В РМО — строгая классика (Палестрина, Гендель, Глюк, Гайдн, Моцарт, Бетховен), слегка разбавленная «Марокканским маршем» Леопольда Мейера и ариями из «Севильского цирюльника», и приглашенные за огромные гонорары «звезды». В БМШ — весь цвет Новой школы (Шуман, Берлиоз, Даргомыжский, Римский-Корсаков, Чайковский, «Легенда о святой Елизавете» Листа и написанный в духе того же направления «Иван Грозный» Антона Рубинштейна). На стороне Школы неожиданно выступил Николай Рубинштейн, который приехал из Москвы и произвел фурор исполнением Первого концерта Листа и «Исламея» Балакирева. «Ну уж играл он! — просто сукин сын!» — отметил профессор химии и со всей компанией пошел к Додону отмечать концерт. Отзыв его о сочинении Милия Алексеевича был сдержаннее: «Пьеса эта действительно немного длинновата и запутана; в ней слишком видится технический труд сочинительства; это сознается даже поклонниками Балакирева. Жаль, но что делать».
Публика от бешеной схватки музыкальных партий только выигрывала. Бородин же был взбудоражен, волновался и злорадствовал. Кюи на посту рецензента «Санкт-Петербургских ведомостей», будучи как-никак специалистом по фортификации, день за днем осаждал вражеский бастион: великая княгиня объявила мобилизацию верных критиков и учредила журнал «Музыкальный сезон», продержавшийся два года. 4 ноября 1870 года Кюи метнул в логово врага бомбу под длинным названием «Музыкальные заметки. Русское музыкальное общество. — Единоличное управление программами концертов. — Государственный переворот. — Комитет народной обороны. — Председатели: гг. Толстой и Серов». Не зря друзья прозвали его «Едкость»! Статья переполнила чашу терпения Елены Павловны. Начальник Кюи в Инженерной академии генерал Тотлебен получил предписание: фельетон прочесть, подчиненному сделать внушение. Эдуард Иванович исполнил и то и другое, а от себя попросил Цезаря Антоновича продолжать с фельетонами, чтобы не подумали, будто начальство запрещает ему их писать. С каким удовольствием изложил эту рассказанную Кюи историю Бородин в письме жене, посланном не по почте, а с оказией!
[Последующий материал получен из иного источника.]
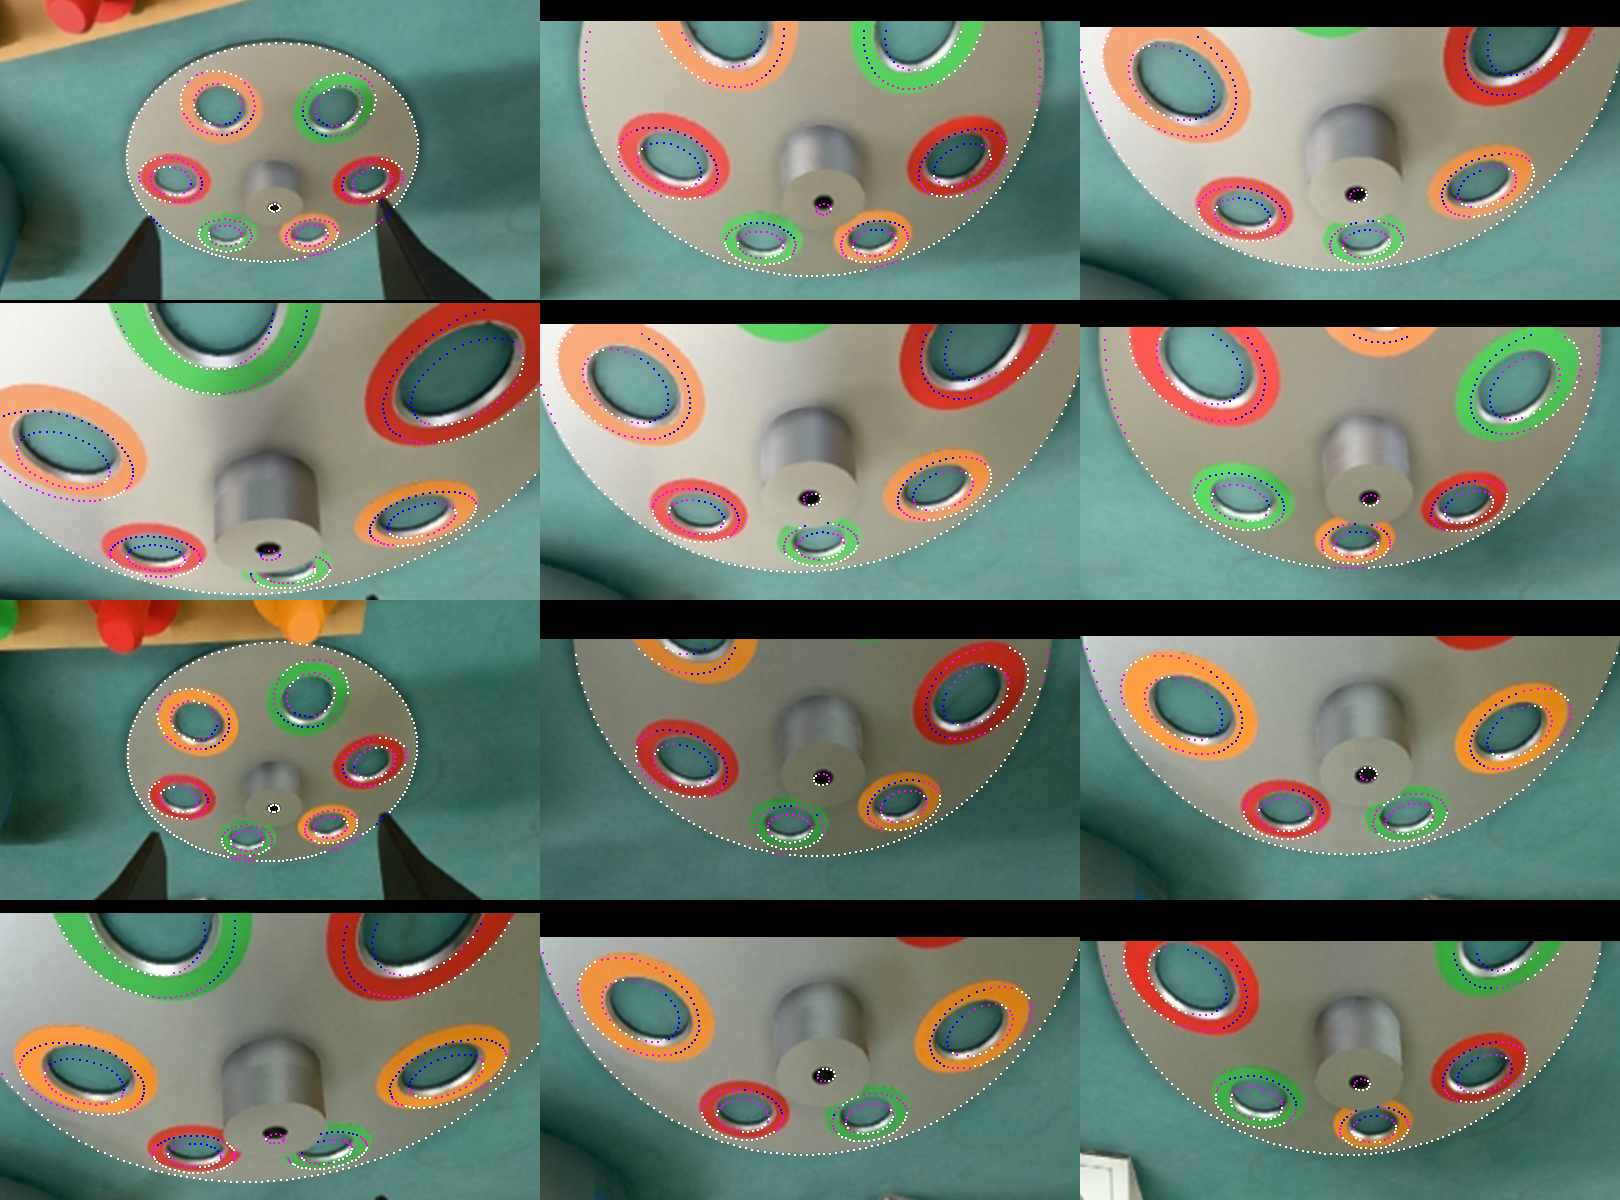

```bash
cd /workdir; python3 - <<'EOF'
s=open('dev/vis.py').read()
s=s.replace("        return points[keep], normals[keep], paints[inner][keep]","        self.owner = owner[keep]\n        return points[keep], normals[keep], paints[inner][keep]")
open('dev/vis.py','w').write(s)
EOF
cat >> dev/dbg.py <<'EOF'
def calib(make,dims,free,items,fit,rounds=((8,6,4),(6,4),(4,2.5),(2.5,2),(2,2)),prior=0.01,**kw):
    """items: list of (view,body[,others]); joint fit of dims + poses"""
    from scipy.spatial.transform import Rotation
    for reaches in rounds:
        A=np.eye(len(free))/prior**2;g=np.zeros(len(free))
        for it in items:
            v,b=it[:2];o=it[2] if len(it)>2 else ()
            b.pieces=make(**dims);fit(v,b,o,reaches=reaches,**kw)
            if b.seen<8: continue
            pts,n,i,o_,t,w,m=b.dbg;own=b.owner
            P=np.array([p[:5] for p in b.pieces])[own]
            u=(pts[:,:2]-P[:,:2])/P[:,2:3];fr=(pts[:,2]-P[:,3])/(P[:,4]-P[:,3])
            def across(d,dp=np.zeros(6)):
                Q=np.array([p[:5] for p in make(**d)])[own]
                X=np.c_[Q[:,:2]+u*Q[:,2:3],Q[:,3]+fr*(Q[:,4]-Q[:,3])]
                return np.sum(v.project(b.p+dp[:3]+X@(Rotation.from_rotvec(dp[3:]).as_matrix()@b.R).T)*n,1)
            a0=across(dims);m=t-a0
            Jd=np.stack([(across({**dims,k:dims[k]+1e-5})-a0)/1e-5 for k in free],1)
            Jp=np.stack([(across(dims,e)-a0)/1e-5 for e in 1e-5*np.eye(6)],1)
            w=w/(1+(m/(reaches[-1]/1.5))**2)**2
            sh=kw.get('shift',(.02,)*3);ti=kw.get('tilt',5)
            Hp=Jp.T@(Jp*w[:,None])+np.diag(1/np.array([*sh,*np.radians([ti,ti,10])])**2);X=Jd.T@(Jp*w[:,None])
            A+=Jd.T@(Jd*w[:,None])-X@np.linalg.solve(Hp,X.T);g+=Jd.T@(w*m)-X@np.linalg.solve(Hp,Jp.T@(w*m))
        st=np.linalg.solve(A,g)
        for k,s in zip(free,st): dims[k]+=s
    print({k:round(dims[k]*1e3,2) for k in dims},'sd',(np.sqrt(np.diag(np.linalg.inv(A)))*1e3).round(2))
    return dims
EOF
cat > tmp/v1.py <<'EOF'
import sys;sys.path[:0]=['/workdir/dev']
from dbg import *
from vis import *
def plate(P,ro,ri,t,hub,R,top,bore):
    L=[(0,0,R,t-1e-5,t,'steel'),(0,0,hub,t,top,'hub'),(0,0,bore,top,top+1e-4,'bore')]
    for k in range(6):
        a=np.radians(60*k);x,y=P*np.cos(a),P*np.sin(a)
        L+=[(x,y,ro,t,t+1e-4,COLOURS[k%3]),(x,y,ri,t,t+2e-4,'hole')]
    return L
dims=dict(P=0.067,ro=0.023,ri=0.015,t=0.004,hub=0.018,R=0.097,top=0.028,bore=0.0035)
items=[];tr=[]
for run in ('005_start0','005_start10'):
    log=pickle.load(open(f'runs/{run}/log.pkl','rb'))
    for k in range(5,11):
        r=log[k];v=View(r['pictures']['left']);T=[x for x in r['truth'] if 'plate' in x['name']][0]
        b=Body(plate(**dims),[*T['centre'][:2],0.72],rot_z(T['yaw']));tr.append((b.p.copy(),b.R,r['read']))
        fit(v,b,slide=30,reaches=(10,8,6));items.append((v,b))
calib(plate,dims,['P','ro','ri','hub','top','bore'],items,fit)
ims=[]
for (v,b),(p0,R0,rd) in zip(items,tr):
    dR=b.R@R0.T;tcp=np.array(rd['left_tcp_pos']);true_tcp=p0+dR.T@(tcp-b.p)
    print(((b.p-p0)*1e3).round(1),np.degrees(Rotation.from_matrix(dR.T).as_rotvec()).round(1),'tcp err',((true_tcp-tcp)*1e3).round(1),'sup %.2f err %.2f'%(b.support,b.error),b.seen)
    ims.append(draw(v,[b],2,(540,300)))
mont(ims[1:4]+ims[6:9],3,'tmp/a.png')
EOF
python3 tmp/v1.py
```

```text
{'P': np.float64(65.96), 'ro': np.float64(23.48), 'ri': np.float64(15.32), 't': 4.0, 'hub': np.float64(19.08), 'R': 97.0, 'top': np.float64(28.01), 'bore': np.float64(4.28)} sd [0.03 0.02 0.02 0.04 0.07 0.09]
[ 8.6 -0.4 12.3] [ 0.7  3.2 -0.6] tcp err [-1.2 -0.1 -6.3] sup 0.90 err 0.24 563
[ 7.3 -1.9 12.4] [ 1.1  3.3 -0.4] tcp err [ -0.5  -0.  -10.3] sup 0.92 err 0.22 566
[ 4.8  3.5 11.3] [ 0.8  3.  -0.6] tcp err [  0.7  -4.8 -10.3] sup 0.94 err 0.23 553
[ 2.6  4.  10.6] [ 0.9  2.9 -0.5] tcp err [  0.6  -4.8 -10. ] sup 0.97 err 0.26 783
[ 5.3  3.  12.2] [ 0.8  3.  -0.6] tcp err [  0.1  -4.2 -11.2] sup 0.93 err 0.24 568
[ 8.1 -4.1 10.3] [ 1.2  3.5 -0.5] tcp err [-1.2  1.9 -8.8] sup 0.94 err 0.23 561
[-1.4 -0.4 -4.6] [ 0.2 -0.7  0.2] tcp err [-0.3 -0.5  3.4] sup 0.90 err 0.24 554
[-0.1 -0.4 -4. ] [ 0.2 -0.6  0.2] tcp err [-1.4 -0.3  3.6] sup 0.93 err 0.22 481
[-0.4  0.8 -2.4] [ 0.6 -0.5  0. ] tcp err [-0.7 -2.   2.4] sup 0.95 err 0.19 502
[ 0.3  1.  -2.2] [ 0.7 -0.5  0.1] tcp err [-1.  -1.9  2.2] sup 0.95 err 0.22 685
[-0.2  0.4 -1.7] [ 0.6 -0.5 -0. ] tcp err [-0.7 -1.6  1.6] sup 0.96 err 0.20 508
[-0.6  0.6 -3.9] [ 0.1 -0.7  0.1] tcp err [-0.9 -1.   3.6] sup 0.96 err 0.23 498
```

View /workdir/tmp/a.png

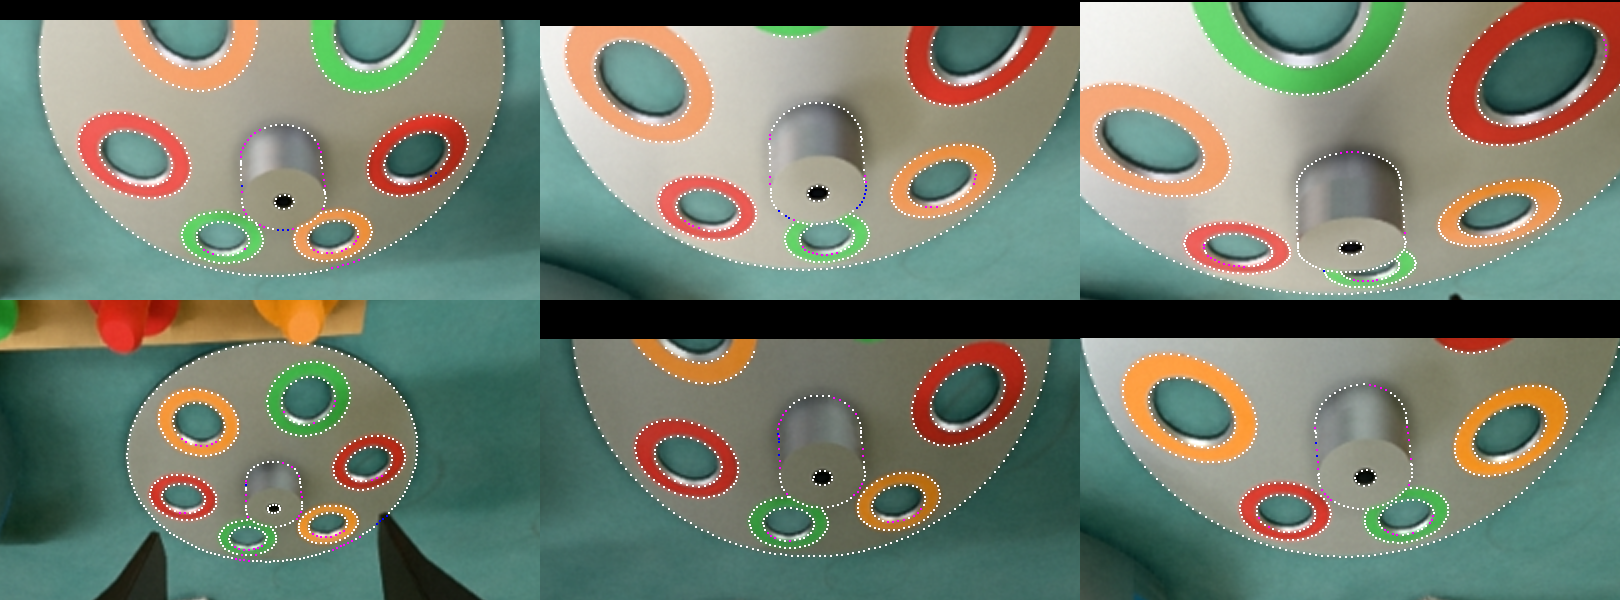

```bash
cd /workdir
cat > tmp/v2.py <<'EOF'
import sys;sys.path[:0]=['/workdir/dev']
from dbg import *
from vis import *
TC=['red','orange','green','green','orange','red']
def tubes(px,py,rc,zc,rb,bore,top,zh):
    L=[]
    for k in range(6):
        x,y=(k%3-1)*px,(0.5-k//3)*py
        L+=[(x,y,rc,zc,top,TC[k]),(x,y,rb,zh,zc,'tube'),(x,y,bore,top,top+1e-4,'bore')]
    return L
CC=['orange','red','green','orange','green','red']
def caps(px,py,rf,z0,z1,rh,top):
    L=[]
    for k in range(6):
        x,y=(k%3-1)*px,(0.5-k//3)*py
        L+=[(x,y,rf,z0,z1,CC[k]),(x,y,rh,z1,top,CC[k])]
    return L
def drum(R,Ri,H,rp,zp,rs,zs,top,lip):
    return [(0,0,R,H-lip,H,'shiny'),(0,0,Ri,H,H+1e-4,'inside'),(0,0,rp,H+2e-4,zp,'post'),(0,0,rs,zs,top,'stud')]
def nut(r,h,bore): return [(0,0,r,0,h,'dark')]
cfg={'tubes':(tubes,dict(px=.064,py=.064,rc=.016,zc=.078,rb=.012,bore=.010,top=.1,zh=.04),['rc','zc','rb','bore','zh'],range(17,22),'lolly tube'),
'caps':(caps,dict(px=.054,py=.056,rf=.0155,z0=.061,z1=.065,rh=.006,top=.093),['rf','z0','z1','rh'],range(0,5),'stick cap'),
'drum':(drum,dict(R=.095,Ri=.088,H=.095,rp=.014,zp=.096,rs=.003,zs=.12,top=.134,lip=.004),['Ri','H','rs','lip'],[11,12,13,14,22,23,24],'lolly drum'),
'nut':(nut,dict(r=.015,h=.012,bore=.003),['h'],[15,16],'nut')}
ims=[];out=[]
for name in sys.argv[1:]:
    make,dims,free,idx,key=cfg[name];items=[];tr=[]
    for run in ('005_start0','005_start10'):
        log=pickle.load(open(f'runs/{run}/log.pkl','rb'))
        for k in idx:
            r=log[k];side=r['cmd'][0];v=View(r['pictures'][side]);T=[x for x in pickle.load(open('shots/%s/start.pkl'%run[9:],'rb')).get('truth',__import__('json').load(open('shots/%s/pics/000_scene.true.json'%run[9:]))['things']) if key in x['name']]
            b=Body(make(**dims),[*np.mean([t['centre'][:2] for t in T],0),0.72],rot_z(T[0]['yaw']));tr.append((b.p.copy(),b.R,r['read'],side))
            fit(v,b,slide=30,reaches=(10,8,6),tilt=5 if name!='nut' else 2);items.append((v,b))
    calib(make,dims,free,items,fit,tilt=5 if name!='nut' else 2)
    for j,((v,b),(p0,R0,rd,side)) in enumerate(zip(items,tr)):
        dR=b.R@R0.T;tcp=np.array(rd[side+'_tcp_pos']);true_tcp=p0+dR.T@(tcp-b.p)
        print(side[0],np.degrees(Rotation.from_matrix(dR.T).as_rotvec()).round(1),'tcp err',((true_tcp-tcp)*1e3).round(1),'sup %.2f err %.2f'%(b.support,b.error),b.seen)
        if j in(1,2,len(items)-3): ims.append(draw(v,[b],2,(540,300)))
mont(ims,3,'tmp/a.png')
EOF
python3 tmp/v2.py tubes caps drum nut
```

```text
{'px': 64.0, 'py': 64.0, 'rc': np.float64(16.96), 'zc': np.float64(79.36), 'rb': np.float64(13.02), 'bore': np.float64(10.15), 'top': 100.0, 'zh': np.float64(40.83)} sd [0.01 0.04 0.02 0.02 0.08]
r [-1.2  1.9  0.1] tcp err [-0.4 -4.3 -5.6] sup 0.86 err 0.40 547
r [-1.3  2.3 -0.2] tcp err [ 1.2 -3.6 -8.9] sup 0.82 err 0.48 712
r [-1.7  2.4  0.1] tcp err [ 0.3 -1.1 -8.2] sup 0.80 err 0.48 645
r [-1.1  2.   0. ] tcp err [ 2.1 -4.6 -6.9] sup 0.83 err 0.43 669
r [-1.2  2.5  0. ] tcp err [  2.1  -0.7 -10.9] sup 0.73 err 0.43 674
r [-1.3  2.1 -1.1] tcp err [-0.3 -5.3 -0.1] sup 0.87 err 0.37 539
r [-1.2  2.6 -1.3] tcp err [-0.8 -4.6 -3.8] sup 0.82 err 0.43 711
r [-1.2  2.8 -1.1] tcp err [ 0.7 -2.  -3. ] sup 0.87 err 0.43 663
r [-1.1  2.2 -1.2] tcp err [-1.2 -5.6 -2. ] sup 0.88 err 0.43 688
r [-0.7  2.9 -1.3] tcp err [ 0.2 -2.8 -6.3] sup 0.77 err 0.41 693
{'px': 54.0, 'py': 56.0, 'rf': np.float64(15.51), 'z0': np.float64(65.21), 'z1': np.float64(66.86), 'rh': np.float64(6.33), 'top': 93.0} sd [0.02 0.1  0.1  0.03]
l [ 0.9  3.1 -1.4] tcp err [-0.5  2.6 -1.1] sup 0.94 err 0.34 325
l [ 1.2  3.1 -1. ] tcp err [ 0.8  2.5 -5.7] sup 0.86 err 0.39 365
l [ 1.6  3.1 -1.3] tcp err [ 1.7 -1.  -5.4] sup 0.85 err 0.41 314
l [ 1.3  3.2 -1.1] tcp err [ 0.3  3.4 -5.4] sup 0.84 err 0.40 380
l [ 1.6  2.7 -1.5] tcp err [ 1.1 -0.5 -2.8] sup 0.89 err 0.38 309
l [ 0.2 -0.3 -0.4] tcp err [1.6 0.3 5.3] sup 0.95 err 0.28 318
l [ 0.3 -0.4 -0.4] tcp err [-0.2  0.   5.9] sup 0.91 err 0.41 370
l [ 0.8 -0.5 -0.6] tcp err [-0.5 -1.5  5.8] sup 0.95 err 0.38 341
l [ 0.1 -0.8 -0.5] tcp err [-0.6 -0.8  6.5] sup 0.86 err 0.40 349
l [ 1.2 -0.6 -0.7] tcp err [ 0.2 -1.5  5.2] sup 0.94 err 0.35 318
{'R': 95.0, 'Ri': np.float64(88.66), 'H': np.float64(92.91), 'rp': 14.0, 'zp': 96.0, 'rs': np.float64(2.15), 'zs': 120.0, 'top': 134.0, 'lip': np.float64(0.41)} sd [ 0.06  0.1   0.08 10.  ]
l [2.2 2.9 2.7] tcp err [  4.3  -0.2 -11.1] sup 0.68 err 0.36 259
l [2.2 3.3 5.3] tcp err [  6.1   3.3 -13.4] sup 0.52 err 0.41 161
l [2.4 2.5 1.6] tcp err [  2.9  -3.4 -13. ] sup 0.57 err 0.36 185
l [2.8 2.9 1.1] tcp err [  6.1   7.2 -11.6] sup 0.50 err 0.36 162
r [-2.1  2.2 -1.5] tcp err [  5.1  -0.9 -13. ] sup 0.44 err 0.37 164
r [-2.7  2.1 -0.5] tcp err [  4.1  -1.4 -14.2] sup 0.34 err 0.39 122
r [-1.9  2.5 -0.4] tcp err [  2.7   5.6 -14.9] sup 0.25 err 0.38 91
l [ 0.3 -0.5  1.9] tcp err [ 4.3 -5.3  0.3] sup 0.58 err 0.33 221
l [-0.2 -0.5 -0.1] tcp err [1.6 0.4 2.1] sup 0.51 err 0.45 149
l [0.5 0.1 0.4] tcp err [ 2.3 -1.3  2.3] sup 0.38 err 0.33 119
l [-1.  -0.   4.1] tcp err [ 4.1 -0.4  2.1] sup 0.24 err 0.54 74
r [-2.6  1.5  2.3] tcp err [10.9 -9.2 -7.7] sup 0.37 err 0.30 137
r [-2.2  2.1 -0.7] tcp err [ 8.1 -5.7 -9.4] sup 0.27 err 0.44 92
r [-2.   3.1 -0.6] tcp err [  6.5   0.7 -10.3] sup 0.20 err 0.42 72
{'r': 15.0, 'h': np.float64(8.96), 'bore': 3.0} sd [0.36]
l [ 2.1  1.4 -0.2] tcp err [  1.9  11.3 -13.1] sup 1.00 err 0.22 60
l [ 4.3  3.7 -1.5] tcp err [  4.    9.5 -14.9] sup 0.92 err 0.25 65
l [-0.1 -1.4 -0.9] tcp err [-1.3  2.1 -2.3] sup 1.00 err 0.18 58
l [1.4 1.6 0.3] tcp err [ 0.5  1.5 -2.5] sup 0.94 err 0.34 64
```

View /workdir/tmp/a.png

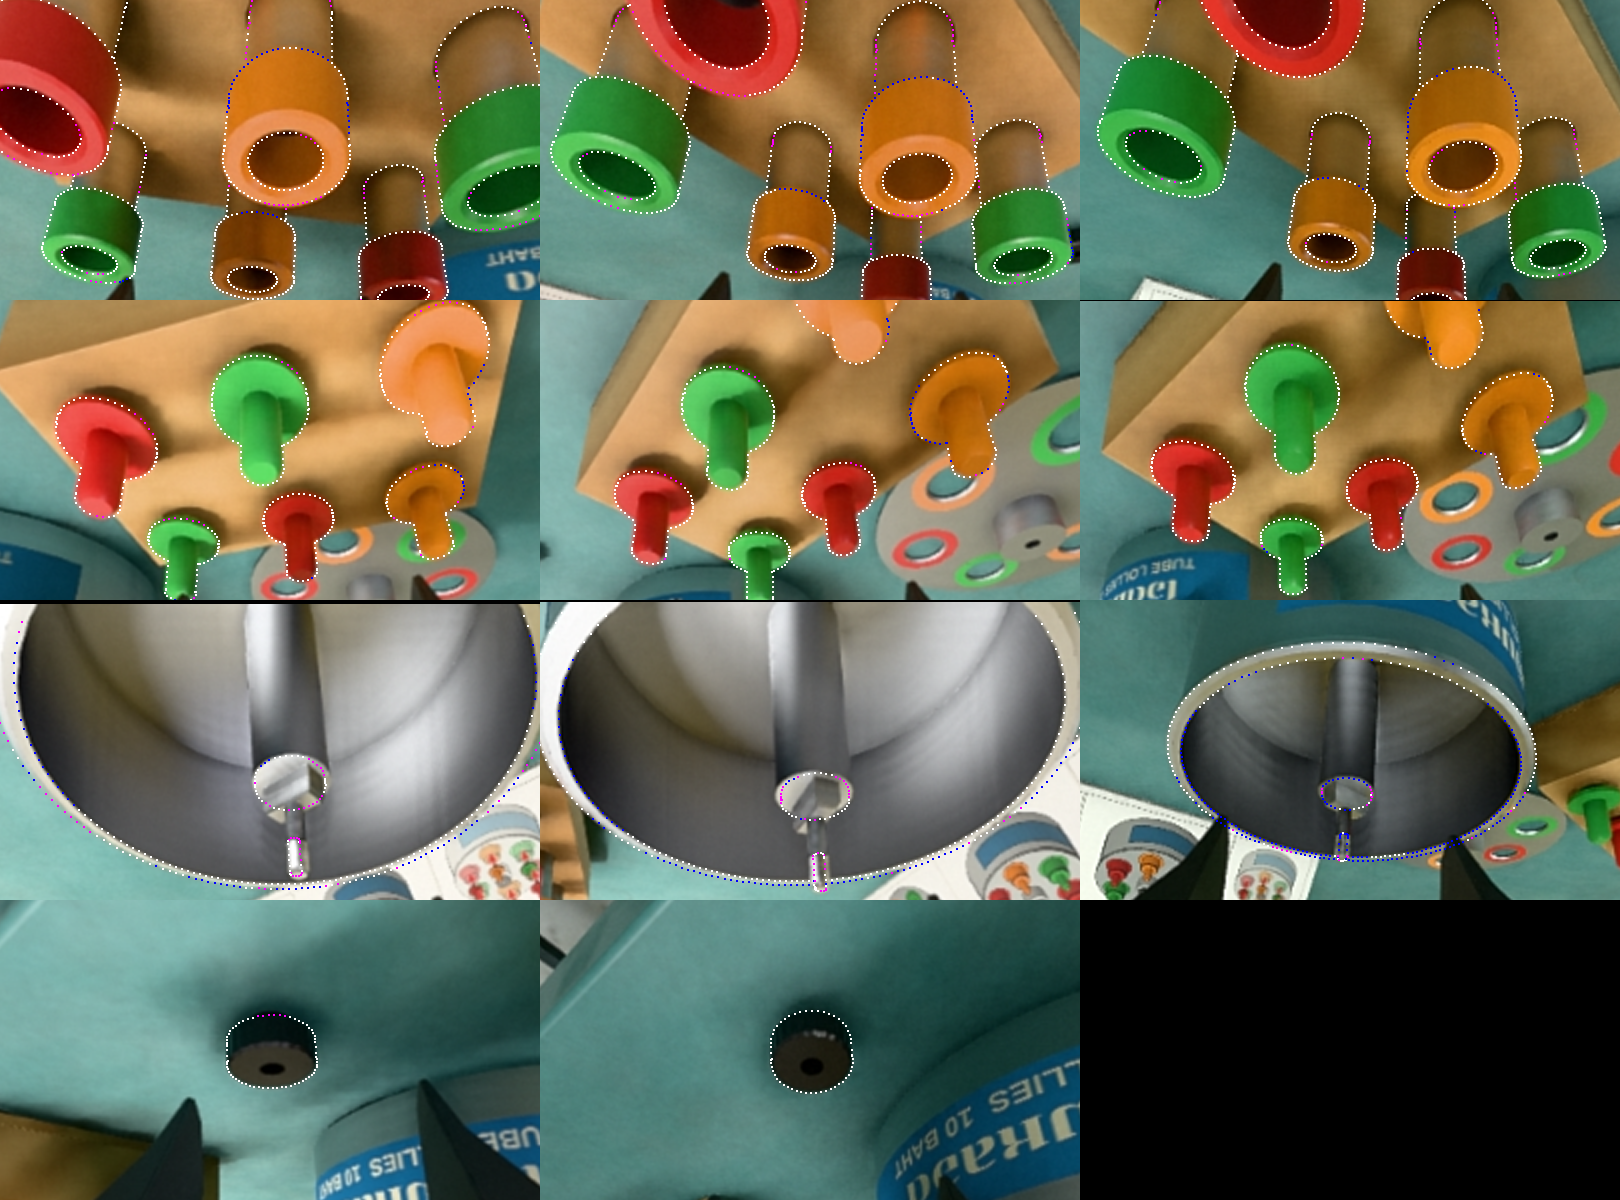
Вскоре Елену Павловну на посту августейшего покровителя РМО сменил великий князь Константин Николаевич, адмирал, глава Морского ведомства (в этом качестве он однажды на 15 минут заглянул в концерт БМШ — послушать «Садко» Римского-Корсакова). Музыкальная политика менялась, в программах Общества появились такие «радикальные» сочинения, как «Фауст-симфония» Листа. Балакирев, Римский-Корсаков и Антон Рубинштейн внезапно получили приглашение составить для РМО концертные программы, охватывающие историю музыки от XVI столетия до современности. Отказались все трое, но Рубинштейн уже через два года впервые исполнил грандиозный цикл «Исторических концертов».
В сезоне 1870/71 Балакирев сдал позиции и ничего не устраивал в Школе, только провел 14 ноября в зале Дворянского собрания организованный Санкт-Петербургским собранием художников большой концерт в фонд памятника Глинке. Для этого концерта Константин Егорович Маковский буквально за один день сделал пастельный портрет классика. В пику Императорским театрам в программе стояли купируемые там сцены «Руслана и Людмилы». В следующем сезоне концерты БМШ возобновились, но прежнего антагонизма с РМО уже не было.
Тихой гаванью, куда не долетали раскаты партийной борьбы, оставались квартетные вечера РМО. Балакиревцев камерная музыка не интересовала как немецкая по определению, но Бородин по-прежнему любил ее и с удовольствием ходил слушать то квартеты Бетховена, то навевавший лирические воспоминания квинтет Шумана. С не меньшим удовольствием пересекал он полгорода, чтобы самому поиграть в ансамбле на виолончели (инструмент теперь нередко путешествовал на спине студента университета Николая Григорьевича Егорова, будущего профессора физики в академии). Не важно, что музыка эта — немецкая. Юлишка Сорокина общается с мужем по-немецки, да никто же не записывает их обоих в «немецкую партию».